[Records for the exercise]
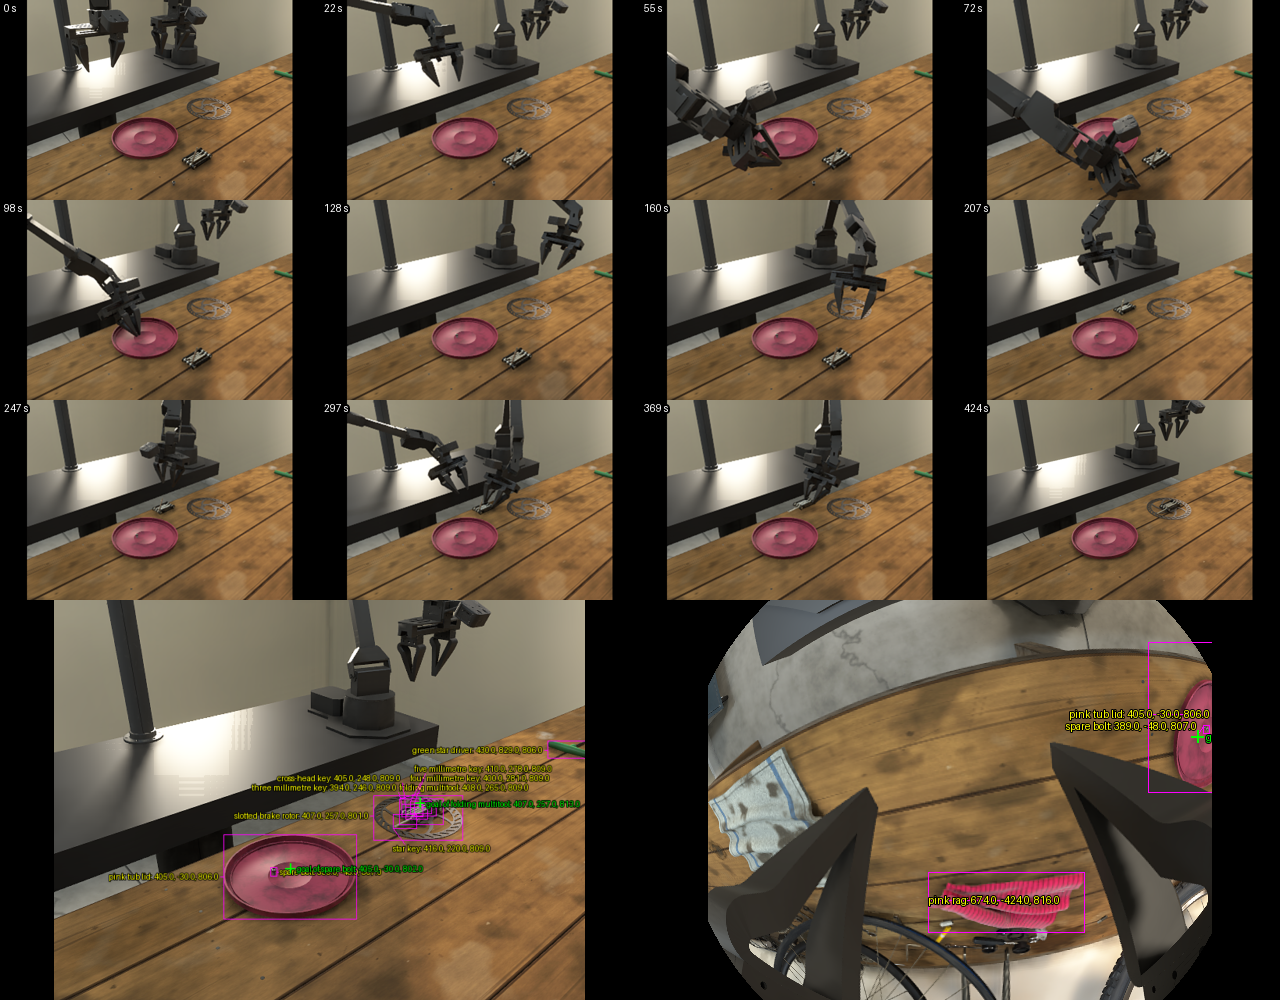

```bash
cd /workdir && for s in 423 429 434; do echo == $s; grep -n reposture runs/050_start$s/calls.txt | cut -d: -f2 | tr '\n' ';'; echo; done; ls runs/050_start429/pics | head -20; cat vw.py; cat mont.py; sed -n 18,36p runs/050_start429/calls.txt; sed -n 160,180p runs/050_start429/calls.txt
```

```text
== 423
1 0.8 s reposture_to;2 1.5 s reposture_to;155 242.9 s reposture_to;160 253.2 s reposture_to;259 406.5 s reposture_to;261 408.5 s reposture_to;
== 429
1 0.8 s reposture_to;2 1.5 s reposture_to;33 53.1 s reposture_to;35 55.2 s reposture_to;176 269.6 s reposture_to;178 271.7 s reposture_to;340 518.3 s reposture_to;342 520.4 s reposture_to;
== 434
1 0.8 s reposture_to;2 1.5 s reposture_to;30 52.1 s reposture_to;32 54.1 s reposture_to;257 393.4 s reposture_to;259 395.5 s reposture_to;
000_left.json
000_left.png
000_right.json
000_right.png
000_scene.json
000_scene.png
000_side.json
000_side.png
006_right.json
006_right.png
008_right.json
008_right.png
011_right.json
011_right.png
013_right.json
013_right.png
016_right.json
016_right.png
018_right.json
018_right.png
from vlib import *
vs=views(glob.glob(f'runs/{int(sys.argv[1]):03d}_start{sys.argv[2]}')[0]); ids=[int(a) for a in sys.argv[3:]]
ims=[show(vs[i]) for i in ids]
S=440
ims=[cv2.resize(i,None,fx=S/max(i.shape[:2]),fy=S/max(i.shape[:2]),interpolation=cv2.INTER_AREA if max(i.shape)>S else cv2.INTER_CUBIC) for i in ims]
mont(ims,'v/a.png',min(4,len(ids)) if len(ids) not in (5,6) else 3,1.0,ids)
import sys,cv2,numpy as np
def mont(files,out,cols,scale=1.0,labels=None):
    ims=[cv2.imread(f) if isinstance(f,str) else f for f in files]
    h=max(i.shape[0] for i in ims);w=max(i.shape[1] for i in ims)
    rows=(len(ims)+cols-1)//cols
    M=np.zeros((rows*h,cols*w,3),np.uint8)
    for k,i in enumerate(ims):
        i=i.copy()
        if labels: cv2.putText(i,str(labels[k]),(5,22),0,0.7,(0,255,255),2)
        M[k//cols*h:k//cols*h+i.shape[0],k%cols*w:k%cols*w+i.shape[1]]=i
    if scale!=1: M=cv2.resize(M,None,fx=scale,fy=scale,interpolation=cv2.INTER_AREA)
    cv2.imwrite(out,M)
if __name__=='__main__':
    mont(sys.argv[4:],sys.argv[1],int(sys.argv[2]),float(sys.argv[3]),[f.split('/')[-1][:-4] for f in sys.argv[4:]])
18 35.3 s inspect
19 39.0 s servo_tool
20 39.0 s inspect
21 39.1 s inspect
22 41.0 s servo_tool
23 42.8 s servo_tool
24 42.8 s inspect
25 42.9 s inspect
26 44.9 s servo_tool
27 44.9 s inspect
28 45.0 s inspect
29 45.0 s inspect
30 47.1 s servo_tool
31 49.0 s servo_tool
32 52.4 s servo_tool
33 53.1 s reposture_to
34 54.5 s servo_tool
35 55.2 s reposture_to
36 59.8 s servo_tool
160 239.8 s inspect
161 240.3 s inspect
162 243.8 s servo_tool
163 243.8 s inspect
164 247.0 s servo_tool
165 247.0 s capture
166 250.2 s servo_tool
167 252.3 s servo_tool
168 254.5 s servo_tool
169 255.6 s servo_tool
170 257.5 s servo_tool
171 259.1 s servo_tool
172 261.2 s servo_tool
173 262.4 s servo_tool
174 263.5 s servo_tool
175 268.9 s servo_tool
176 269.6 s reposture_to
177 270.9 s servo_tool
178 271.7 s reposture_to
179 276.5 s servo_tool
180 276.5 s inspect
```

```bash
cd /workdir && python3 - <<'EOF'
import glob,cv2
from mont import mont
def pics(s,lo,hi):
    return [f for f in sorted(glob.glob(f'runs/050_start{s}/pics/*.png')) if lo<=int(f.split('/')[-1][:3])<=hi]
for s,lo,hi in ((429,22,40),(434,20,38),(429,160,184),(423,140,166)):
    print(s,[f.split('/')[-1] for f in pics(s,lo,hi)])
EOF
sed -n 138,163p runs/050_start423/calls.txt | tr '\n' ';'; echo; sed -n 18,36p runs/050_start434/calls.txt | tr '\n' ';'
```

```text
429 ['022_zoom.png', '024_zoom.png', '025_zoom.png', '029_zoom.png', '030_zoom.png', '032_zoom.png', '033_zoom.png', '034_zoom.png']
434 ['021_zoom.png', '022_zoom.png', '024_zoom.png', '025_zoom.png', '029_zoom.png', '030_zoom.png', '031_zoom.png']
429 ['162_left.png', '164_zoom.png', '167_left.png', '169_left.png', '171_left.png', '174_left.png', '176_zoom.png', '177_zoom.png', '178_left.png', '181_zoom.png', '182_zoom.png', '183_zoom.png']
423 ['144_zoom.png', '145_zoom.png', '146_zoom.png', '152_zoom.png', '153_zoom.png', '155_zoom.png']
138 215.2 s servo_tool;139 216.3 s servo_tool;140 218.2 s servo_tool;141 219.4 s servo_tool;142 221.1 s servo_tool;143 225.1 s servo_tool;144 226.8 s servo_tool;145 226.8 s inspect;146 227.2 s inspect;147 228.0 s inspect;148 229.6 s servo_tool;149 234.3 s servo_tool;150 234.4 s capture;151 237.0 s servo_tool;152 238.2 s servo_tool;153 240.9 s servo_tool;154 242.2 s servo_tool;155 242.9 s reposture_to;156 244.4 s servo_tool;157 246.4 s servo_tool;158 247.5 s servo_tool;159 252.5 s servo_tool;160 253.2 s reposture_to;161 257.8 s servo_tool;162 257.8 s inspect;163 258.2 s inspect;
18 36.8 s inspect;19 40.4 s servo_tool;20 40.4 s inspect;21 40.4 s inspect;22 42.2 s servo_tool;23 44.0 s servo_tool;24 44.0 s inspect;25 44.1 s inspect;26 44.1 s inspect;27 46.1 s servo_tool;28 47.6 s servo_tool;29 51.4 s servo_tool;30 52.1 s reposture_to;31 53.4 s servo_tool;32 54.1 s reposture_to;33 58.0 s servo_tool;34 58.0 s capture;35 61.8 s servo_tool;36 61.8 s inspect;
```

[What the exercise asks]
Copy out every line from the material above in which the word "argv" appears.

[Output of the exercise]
vs=views(glob.glob(f'runs/{int(sys.argv[1]):03d}_start{sys.argv[2]}')[0]); ids=[int(a) for a in sys.argv[3:]]
    mont(sys.argv[4:],sys.argv[1],int(sys.argv[2]),float(sys.argv[3]),[f.split('/')[-1][:-4] for f in sys.argv[4:]])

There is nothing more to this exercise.